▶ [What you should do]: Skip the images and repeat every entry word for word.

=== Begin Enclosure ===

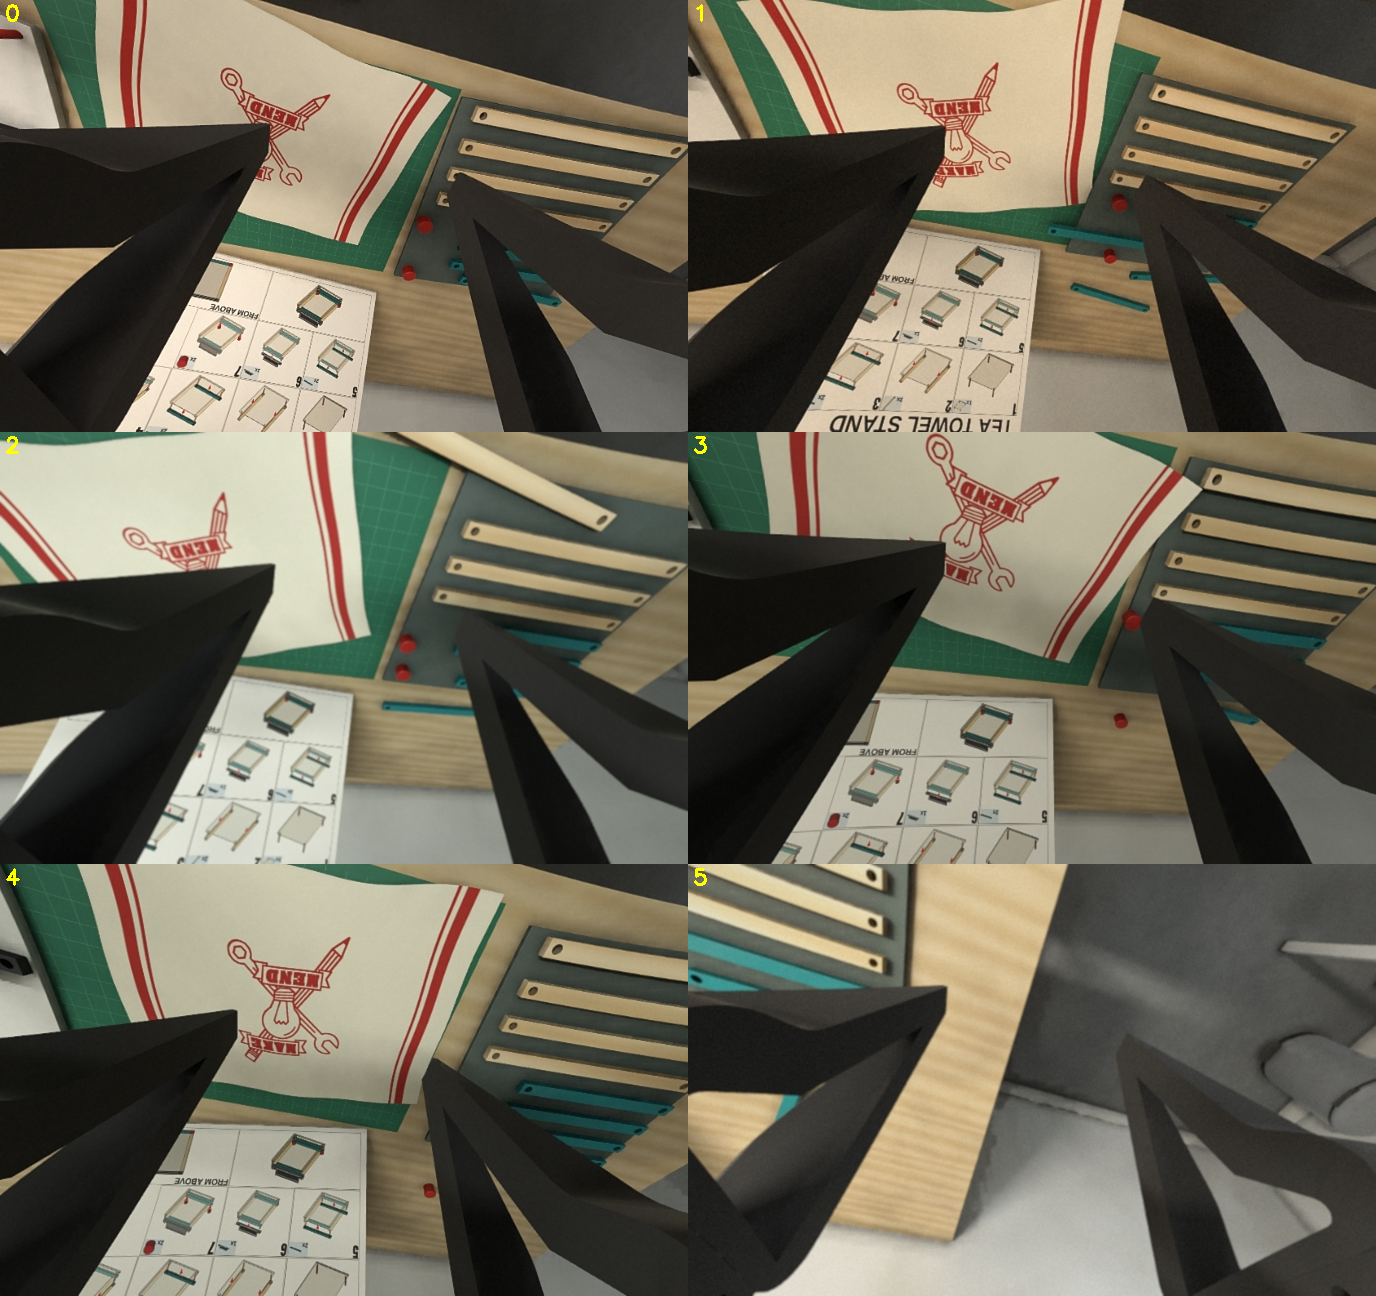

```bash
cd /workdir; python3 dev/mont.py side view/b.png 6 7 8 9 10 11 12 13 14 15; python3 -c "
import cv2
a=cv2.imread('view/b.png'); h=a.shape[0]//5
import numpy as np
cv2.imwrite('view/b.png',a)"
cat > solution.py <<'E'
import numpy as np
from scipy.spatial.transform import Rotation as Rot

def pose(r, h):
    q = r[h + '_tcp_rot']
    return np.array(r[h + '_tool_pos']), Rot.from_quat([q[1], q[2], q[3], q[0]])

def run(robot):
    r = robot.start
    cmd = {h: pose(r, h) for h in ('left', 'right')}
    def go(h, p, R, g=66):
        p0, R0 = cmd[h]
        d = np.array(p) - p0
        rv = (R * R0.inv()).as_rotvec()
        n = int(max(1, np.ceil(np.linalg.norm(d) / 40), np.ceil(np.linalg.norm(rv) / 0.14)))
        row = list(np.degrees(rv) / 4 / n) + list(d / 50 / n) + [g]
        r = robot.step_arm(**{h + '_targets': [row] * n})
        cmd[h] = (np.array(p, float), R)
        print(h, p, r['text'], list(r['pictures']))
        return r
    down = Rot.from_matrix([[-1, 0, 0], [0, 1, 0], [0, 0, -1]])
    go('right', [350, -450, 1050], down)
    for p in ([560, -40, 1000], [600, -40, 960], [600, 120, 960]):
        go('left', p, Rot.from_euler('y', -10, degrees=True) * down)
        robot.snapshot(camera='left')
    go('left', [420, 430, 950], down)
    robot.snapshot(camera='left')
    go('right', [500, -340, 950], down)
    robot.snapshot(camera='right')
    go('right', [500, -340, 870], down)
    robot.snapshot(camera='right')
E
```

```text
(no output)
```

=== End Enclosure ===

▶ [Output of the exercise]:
```bash
cd /workdir; python3 dev/mont.py side view/b.png 6 7 8 9 10 11 12 13 14 15; python3 -c "
import cv2
a=cv2.imread('view/b.png'); h=a.shape[0]//5
import numpy as np
cv2.imwrite('view/b.png',a)"
cat > solution.py <<'E'
import numpy as np
from scipy.spatial.transform import Rotation as Rot

def pose(r, h):
    q = r[h + '_tcp_rot']
    return np.array(r[h + '_tool_pos']), Rot.from_quat([q[1], q[2], q[3], q[0]])

def run(robot):
    r = robot.start
    cmd = {h: pose(r, h) for h in ('left', 'right')}
    def go(h, p, R, g=66):
        p0, R0 = cmd[h]
        d = np.array(p) - p0
        rv = (R * R0.inv()).as_rotvec()
        n = int(max(1, np.ceil(np.linalg.norm(d) / 40), np.ceil(np.linalg.norm(rv) / 0.14)))
        row = list(np.degrees(rv) / 4 / n) + list(d / 50 / n) + [g]
        r = robot.step_arm(**{h + '_targets': [row] * n})
        cmd[h] = (np.array(p, float), R)
        print(h, p, r['text'], list(r['pictures']))
        return r
    down = Rot.from_matrix([[-1, 0, 0], [0, 1, 0], [0, 0, -1]])
    go('right', [350, -450, 1050], down)
    for p in ([560, -40, 1000], [600, -40, 960], [600, 120, 960]):
        go('left', p, Rot.from_euler('y', -10, degrees=True) * down)
        robot.snapshot(camera='left')
    go('left', [420, 430, 950], down)
    robot.snapshot(camera='left')
    go('right', [500, -340, 950], down)
    robot.snapshot(camera='right')
    go('right', [500, -340, 870], down)
    robot.snapshot(camera='right')
E
```

```text
(no output)
```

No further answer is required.